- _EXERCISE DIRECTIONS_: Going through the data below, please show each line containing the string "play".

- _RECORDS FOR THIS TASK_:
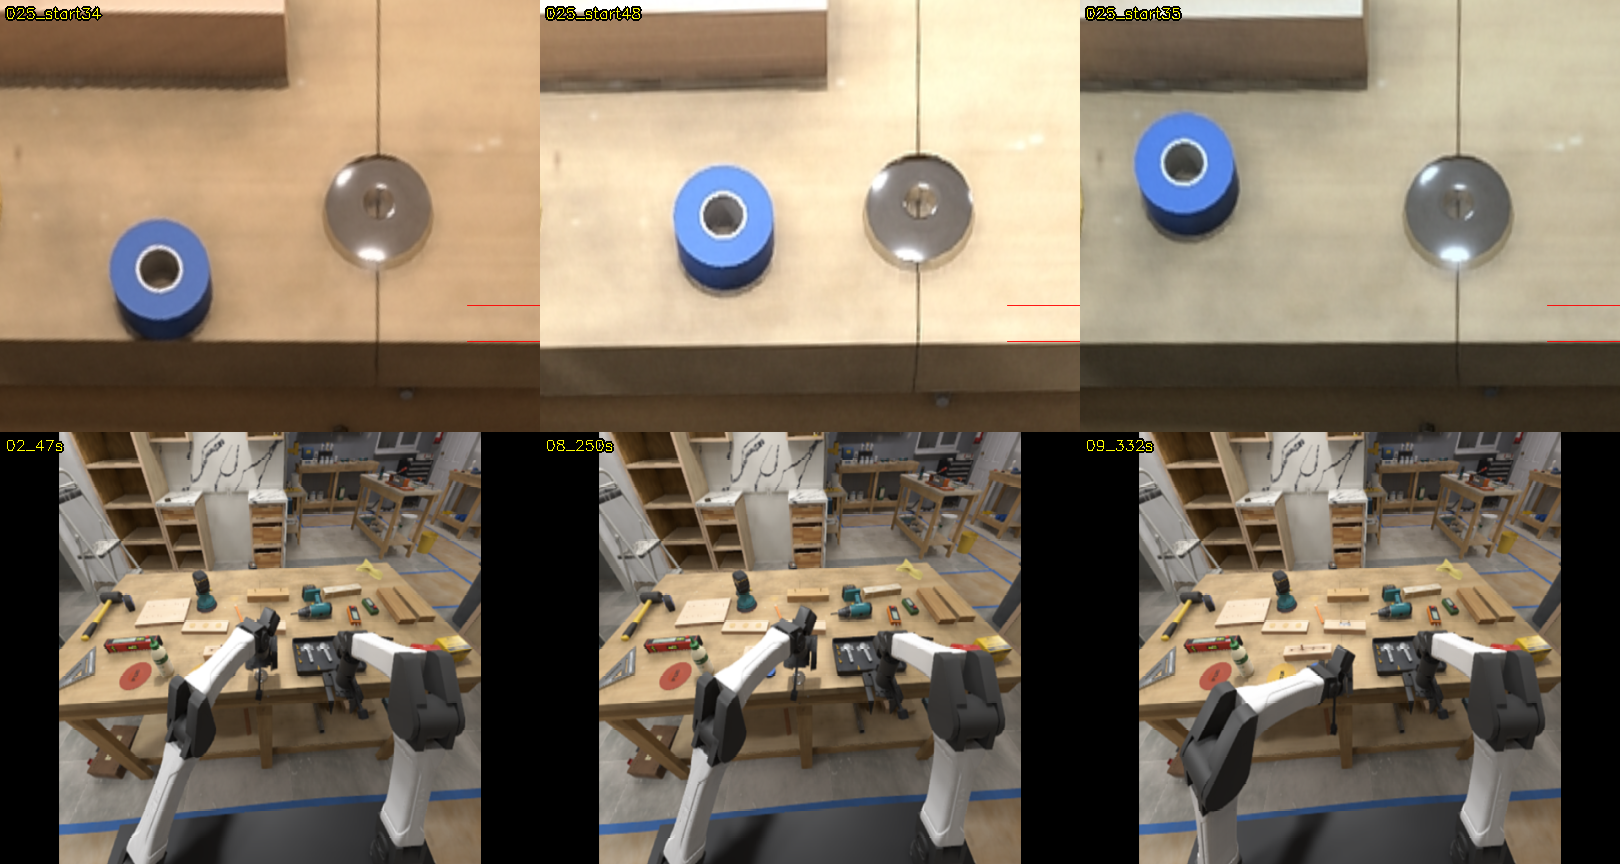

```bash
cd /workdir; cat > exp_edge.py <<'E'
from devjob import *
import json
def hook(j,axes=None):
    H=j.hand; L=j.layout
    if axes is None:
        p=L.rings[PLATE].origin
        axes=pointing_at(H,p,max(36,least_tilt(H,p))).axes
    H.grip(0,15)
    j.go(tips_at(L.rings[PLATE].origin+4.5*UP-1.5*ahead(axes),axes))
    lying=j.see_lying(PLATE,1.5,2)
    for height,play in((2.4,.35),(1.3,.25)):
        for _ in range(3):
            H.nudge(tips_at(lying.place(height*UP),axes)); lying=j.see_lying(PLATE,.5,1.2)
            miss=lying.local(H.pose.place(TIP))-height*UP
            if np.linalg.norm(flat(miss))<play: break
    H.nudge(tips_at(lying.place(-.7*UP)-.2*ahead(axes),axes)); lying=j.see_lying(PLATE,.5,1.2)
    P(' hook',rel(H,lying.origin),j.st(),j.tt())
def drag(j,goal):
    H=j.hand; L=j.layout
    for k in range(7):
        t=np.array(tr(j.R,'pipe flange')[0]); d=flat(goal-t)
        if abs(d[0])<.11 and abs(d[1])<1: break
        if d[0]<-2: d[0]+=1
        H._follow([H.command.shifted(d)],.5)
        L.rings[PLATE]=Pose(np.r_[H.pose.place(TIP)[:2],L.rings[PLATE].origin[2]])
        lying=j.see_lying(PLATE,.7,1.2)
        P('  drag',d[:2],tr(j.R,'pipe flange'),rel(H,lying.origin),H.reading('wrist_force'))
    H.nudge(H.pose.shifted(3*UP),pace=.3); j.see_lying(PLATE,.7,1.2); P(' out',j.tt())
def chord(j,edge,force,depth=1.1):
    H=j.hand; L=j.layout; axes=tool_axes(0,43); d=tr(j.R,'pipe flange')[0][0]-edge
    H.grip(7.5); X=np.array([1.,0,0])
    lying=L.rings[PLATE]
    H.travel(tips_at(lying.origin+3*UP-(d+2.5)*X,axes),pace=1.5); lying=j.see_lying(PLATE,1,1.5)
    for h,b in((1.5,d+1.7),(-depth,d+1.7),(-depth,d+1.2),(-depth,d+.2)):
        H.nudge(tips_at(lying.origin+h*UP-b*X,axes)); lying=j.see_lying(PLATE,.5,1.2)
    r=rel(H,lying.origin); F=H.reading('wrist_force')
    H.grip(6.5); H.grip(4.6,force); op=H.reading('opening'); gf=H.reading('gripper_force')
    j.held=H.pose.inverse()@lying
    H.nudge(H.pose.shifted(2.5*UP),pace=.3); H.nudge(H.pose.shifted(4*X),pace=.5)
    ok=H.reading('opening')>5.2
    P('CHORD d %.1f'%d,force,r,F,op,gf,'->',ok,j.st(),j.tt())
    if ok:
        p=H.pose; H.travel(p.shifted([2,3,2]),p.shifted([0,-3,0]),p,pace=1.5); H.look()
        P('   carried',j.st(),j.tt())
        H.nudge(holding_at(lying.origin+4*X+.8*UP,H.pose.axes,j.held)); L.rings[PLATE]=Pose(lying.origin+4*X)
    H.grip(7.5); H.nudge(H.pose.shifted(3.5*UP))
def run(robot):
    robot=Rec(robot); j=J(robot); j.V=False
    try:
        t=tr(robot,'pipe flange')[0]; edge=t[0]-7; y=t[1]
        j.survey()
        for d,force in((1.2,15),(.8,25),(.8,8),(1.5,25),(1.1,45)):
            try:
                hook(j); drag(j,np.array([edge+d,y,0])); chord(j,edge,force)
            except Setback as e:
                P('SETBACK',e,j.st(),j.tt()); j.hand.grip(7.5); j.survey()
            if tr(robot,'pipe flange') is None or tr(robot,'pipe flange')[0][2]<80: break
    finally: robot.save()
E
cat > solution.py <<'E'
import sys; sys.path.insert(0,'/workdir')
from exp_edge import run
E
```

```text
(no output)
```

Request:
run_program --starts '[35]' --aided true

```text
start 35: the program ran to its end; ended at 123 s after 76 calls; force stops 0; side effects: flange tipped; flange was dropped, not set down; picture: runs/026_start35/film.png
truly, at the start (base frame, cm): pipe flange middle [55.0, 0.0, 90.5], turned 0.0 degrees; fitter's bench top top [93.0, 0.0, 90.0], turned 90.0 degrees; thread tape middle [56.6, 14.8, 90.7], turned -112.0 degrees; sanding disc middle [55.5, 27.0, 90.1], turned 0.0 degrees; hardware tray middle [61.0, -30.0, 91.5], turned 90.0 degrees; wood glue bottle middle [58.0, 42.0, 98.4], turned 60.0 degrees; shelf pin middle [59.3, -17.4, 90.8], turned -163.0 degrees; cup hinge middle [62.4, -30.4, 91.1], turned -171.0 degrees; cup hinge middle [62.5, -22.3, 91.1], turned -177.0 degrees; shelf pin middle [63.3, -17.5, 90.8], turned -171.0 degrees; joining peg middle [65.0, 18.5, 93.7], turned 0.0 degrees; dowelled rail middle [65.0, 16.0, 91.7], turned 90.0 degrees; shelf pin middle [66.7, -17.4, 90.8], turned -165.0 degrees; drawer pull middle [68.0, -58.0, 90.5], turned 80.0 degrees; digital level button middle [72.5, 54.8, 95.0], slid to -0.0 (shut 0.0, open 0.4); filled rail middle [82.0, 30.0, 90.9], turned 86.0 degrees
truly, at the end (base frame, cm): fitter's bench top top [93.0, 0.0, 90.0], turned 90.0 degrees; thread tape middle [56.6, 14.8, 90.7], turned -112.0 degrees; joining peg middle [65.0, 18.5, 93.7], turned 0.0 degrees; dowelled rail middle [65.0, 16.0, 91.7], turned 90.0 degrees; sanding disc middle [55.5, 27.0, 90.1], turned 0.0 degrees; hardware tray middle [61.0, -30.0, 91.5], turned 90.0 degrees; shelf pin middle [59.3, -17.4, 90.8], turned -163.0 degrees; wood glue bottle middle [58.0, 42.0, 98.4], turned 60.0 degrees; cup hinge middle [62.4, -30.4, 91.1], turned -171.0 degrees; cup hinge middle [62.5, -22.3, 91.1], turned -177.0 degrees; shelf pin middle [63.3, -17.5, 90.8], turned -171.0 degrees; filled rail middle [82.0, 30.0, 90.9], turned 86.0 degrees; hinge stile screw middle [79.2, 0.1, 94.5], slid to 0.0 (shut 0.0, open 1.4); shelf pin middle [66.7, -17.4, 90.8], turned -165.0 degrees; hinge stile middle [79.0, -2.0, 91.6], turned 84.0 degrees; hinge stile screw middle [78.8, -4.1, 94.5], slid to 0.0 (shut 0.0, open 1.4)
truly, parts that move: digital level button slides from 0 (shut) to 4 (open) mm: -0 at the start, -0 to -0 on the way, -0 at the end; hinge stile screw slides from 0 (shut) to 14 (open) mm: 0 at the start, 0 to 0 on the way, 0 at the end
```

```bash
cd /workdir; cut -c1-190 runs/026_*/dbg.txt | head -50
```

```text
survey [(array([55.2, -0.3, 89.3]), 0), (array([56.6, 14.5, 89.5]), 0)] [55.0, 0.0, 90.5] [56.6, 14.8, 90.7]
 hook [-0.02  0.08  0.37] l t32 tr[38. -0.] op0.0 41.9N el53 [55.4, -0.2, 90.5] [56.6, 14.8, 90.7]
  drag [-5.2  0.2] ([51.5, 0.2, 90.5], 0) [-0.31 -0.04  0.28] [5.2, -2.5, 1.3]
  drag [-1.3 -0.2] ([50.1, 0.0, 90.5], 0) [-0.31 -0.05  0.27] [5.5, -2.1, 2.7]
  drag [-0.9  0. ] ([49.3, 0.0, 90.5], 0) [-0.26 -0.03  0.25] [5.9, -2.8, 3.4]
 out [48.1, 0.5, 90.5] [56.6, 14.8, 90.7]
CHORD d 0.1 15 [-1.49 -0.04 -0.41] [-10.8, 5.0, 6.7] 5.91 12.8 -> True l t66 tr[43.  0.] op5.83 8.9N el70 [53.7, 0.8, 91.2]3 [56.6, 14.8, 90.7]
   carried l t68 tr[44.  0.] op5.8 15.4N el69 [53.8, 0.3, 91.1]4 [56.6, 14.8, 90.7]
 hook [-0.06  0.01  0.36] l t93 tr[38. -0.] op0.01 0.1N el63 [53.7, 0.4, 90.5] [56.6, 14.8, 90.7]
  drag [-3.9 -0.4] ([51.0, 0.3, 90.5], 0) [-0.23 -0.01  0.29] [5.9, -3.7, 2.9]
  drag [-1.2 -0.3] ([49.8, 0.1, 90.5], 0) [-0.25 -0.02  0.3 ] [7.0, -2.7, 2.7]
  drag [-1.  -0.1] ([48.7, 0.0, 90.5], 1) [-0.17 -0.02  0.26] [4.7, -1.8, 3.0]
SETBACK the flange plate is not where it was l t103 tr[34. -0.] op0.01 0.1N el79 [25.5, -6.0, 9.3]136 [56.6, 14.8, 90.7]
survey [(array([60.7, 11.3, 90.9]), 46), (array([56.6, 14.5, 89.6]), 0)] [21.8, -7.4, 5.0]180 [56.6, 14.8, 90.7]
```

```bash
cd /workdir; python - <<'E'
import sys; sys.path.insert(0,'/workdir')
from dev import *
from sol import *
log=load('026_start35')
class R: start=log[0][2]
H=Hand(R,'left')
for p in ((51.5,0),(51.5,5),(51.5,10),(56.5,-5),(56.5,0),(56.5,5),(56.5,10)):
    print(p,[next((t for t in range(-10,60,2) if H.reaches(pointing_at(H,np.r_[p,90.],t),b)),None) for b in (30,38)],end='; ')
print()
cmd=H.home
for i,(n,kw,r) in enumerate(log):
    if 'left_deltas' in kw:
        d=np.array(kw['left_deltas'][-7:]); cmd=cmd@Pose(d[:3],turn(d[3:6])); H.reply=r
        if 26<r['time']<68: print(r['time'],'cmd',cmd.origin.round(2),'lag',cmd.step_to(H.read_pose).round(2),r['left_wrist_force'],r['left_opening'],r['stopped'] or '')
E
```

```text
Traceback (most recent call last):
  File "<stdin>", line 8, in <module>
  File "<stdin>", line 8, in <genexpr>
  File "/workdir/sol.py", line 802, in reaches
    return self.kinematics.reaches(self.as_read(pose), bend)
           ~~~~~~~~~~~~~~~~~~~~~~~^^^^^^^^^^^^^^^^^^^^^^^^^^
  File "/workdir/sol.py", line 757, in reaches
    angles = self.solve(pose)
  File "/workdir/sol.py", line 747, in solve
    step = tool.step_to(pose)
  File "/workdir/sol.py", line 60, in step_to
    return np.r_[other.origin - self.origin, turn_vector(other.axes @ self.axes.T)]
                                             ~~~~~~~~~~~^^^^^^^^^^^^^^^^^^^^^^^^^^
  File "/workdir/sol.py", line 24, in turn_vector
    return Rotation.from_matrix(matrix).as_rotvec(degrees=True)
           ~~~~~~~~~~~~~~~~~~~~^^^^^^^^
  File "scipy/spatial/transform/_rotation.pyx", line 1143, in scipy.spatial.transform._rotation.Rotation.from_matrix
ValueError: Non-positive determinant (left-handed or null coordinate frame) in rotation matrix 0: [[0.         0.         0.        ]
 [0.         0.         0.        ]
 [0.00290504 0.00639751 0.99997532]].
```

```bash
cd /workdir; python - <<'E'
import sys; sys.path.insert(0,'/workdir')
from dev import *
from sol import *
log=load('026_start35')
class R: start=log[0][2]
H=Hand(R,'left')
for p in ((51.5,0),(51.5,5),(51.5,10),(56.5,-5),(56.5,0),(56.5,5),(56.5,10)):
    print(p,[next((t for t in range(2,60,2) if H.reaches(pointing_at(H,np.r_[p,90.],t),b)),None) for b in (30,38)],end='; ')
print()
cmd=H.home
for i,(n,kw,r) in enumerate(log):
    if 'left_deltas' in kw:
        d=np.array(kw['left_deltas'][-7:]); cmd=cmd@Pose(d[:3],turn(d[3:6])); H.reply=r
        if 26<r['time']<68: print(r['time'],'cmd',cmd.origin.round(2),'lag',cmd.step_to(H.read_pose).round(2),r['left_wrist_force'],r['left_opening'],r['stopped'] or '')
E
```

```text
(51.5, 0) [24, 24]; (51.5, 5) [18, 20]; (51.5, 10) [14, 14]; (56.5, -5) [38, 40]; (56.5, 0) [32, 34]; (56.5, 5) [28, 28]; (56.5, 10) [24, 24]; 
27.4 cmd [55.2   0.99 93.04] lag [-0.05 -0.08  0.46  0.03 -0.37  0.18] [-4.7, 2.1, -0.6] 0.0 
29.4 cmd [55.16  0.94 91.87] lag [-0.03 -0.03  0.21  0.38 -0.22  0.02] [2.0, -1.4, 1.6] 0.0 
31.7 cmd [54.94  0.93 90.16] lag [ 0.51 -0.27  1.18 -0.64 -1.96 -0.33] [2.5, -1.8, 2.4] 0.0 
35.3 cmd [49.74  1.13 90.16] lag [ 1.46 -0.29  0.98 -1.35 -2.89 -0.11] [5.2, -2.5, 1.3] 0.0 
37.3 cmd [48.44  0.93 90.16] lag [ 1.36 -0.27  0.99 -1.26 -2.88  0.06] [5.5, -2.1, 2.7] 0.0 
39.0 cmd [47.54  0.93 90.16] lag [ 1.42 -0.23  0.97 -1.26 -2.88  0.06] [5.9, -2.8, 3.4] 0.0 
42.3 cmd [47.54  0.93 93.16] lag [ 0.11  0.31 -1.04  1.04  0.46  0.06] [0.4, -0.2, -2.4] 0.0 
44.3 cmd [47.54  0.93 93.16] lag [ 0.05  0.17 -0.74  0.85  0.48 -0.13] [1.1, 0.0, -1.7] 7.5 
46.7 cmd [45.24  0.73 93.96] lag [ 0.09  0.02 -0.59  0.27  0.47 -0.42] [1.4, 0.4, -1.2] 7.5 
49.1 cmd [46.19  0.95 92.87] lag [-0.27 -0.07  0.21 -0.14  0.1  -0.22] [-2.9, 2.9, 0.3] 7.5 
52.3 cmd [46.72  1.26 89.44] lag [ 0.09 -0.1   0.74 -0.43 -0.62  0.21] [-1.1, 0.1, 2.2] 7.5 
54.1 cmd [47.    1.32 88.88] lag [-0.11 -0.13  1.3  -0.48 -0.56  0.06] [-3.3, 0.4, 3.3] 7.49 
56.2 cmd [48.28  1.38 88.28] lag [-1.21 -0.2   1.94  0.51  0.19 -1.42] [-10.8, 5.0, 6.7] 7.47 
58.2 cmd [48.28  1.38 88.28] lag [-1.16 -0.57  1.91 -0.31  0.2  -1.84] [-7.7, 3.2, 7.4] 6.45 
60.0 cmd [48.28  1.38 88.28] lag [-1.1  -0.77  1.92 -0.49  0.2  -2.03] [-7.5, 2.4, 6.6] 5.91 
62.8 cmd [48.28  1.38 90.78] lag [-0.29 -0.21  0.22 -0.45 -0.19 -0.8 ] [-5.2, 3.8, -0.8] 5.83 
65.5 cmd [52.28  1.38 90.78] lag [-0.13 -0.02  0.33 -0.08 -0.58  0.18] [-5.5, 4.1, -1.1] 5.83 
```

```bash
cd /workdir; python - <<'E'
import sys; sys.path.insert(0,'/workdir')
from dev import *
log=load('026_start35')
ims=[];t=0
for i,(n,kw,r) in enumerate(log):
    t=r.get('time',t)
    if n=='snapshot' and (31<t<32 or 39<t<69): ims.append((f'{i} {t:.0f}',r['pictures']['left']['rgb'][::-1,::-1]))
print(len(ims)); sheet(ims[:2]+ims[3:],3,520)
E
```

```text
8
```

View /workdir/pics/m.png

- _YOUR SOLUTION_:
    for height,play in((2.4,.35),(1.3,.25)):
            if np.linalg.norm(flat(miss))<play: break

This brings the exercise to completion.